The climb up Great Calva was relatively straightforward. It was essentially hands on knees, one foot in front of the other climbing without having to think too much about our line. At the summit, there’s a large cairn, which we climbed onto and tapped the top. I added a small stone to the stack, leaving my own little mark on the mountain. From the summit, we could see clear over into Scotland, and to the east, wide open wilderness. Pete noted that hikers stick to the areas near Skiddaw, and back here you could go all day and not see another person. We couldn’t see anyone from our vantage point and shared the mountain with only sheep. It was surprising to see a fence up here. It struck me as odd to fence off a mountain, but sheep played a significant role here culturally and historically, so I suppose the farmers didn’t want their herds mixing on the mountains.

The descent off Great Calva was the most difficult thing we encountered. We could see where other BGers had descended before us and started by following their trail and heading for the small “Christmas trees,” as they were a natural visual cue for the route. We could run at first, but the trail soon became a deep, narrow, rocky groove. The heather was overgrown on either side and obstructed your view of the “trail.” This became tricky because the trail would have a steep drop that you couldn’t see, so you would take a rough step down with a jolt. My paced continued to slow as the terrain grew more difficult. I finally hopped out of the groove and into the heather. It scratched my legs to hell and still hid large rocks, but it felt safer than the gnarly trail. At least I could jog a bit. When we reached the bottom, I said, “I know in a Round attempt I would have to run down this, but no sense in injuring myself today.” He agreed.

We next had to ford the River Caldew, which wasn’t terribly difficult. We waded through water up to the hem of our shorts, but at least it rinsed off the peat from the bog. The current wasn’t too brisk but definitely took some care in crossing. On the other side, we made our way up the side of the next mountain and stopped about halfway up in a sunny spot to dry off and have a little lunch. It was kind of incredible to me. You couldn’t see another sign of human life in any direction (save for the sheep). The shadows of clouds danced across the fells and the sun warmed me. You could see the fells rising majestically up out of the river valley, their grassy slopes looking deceptively tame from a distance. I’ve never enjoyed a better lunch spot.

lunch view

Perfect lunch spot, River Caldew below.

Despite the picturesque view, we didn’t linger and soon began our final big ascent up Blencathra. To the north east we spotted a small group of climbers on what I believe was Atkinson Peak. We could have summited there and walked the ridge line over to Blencathra, but, as Pete said, “That would be too easy, and not an adventure.” Instead, we traversed along the side of the mountain, heading southeast and keeping Blencathra in our sights.
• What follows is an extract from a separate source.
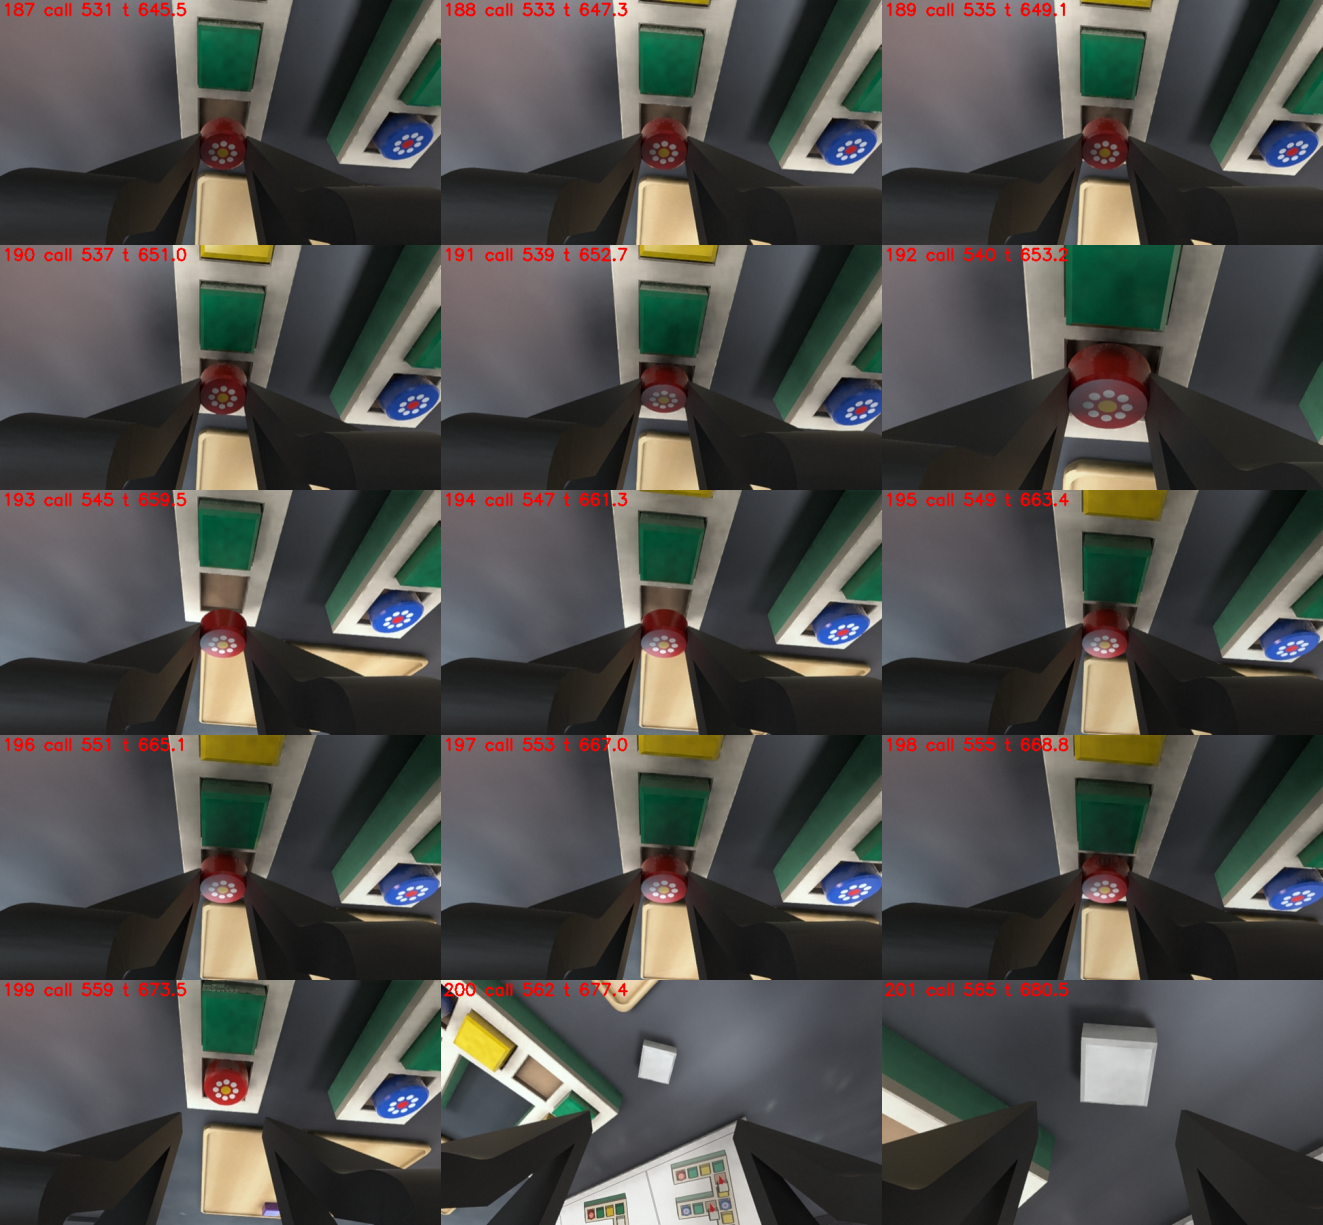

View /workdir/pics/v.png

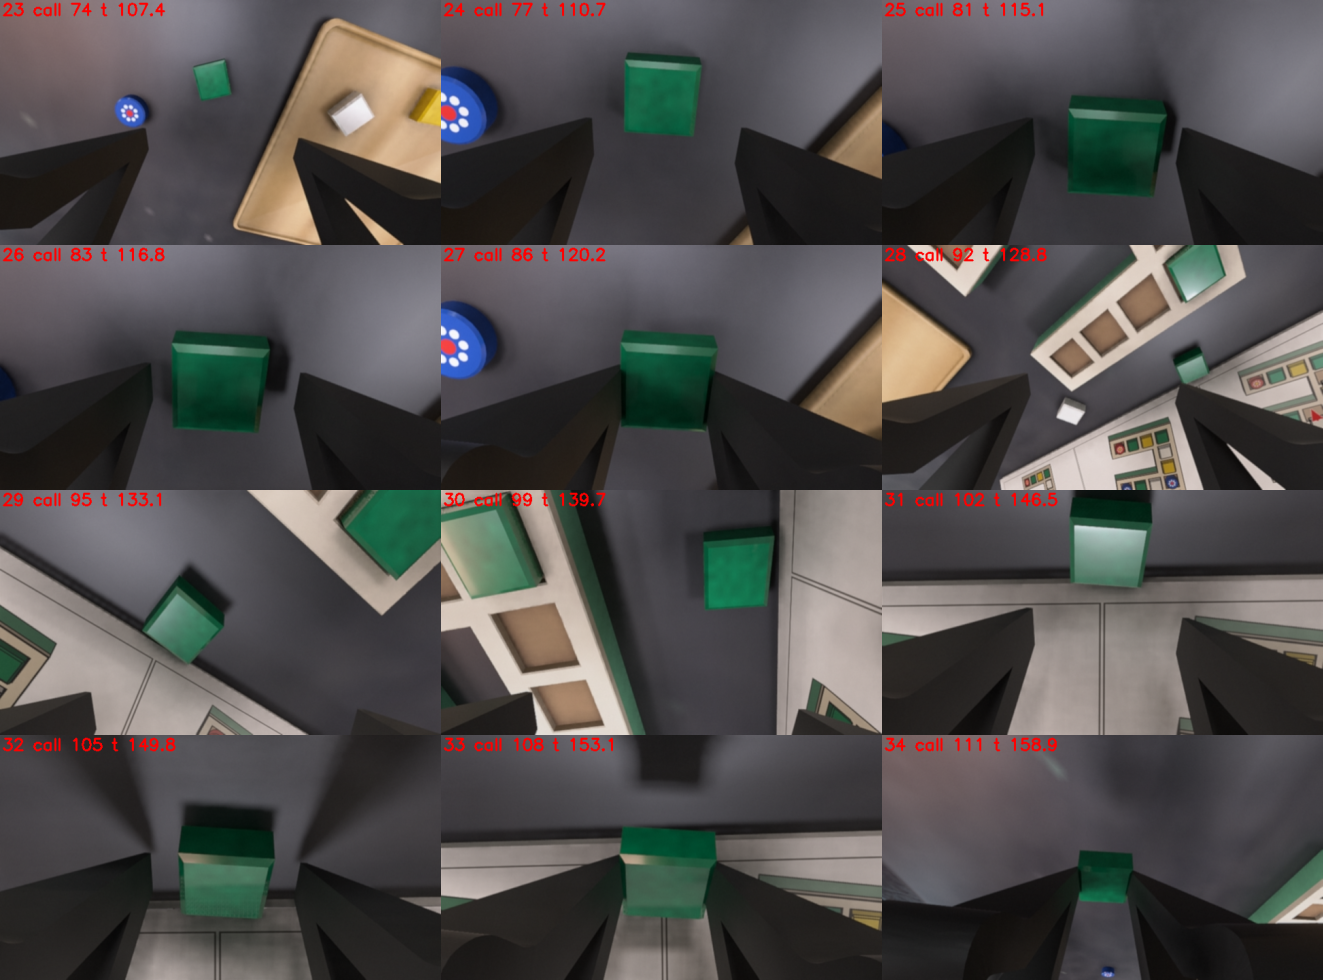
While Skiddaw is the tallest of the three peaks, Blencathra is the most beloved in this area; it’s firmly embedded in the history and culture of the northern Lakes. It certainly had a character all its own, which I could feel while climbing it. A current exhibit at the local museum in Keswick was devoted to displaying its prominence in the lives of the people who live here, and I could appreciate their connection to it.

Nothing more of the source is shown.